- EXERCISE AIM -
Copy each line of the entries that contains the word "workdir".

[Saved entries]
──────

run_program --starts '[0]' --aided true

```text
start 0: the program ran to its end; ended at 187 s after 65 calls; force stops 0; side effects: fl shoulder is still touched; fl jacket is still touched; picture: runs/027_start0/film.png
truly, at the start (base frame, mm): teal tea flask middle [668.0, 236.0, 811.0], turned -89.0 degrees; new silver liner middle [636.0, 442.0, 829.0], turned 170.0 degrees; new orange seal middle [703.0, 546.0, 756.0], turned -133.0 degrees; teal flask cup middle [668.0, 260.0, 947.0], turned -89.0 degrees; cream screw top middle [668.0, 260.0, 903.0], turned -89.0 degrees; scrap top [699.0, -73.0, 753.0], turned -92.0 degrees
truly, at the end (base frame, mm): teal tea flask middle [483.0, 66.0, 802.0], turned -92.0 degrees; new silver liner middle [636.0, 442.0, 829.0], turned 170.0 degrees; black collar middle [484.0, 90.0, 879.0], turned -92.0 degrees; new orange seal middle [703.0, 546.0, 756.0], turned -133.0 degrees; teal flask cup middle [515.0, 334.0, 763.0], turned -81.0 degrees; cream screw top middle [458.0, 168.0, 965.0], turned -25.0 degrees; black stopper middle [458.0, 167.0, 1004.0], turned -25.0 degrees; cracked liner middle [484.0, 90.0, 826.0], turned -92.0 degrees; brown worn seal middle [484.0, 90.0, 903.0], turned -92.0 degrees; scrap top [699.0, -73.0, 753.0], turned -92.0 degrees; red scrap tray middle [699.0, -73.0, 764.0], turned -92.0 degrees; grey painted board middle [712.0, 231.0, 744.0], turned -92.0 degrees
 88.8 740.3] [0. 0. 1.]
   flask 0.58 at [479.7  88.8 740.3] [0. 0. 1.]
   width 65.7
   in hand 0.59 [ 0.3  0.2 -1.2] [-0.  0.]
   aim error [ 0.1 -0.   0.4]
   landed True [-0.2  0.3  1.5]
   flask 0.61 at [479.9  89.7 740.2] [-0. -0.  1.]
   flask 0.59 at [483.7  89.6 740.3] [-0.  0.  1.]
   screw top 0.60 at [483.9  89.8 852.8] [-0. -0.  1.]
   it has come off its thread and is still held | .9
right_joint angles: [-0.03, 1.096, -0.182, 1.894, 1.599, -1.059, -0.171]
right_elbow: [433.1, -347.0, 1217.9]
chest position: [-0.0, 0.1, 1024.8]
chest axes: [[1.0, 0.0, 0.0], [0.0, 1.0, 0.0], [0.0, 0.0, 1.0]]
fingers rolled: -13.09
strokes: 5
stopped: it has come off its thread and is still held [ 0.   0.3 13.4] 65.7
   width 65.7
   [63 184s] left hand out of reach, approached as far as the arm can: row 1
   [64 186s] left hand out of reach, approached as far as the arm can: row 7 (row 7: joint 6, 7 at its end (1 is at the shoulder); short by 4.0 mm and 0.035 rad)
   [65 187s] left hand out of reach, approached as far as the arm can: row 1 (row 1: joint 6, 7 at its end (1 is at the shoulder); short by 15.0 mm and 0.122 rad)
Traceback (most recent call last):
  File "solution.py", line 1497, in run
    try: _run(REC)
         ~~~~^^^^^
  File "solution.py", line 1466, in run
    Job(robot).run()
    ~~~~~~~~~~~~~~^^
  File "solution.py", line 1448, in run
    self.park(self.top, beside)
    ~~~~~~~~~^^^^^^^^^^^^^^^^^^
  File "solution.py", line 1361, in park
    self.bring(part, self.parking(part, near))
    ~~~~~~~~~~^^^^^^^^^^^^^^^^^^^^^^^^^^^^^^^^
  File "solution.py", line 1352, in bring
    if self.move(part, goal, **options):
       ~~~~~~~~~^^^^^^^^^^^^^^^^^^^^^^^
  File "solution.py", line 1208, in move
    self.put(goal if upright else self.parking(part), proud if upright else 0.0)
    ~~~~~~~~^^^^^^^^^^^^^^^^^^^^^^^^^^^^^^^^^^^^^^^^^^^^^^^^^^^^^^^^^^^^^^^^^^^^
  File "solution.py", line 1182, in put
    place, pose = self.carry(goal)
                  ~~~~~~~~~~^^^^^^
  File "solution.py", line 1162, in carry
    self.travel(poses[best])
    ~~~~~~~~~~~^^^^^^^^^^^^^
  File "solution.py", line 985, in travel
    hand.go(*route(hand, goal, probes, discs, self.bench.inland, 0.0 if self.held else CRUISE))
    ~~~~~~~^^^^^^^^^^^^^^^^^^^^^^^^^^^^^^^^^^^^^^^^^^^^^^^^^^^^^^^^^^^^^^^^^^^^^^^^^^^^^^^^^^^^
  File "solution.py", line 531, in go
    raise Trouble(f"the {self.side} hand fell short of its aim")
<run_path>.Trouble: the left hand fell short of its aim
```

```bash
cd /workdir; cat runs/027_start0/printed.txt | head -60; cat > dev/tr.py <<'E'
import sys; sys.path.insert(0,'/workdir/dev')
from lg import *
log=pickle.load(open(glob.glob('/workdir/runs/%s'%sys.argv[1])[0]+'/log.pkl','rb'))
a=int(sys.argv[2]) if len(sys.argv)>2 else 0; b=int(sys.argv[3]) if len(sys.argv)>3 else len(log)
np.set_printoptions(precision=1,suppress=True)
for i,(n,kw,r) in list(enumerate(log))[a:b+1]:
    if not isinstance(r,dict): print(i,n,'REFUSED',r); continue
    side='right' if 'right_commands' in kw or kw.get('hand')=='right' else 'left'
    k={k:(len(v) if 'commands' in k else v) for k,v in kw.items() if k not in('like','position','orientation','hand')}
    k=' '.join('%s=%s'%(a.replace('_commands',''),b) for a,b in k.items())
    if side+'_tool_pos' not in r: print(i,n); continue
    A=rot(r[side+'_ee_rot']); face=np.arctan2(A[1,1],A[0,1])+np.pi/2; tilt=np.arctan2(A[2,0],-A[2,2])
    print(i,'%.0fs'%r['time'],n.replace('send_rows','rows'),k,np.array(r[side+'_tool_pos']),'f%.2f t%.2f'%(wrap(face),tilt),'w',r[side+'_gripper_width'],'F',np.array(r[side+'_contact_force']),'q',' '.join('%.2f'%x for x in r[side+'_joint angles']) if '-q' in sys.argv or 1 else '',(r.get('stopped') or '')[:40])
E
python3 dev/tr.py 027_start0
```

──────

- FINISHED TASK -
cd /workdir; cat runs/027_start0/printed.txt | head -60; cat > dev/tr.py <<'E'
import sys; sys.path.insert(0,'/workdir/dev')
log=pickle.load(open(glob.glob('/workdir/runs/%s'%sys.argv[1])[0]+'/log.pkl','rb'))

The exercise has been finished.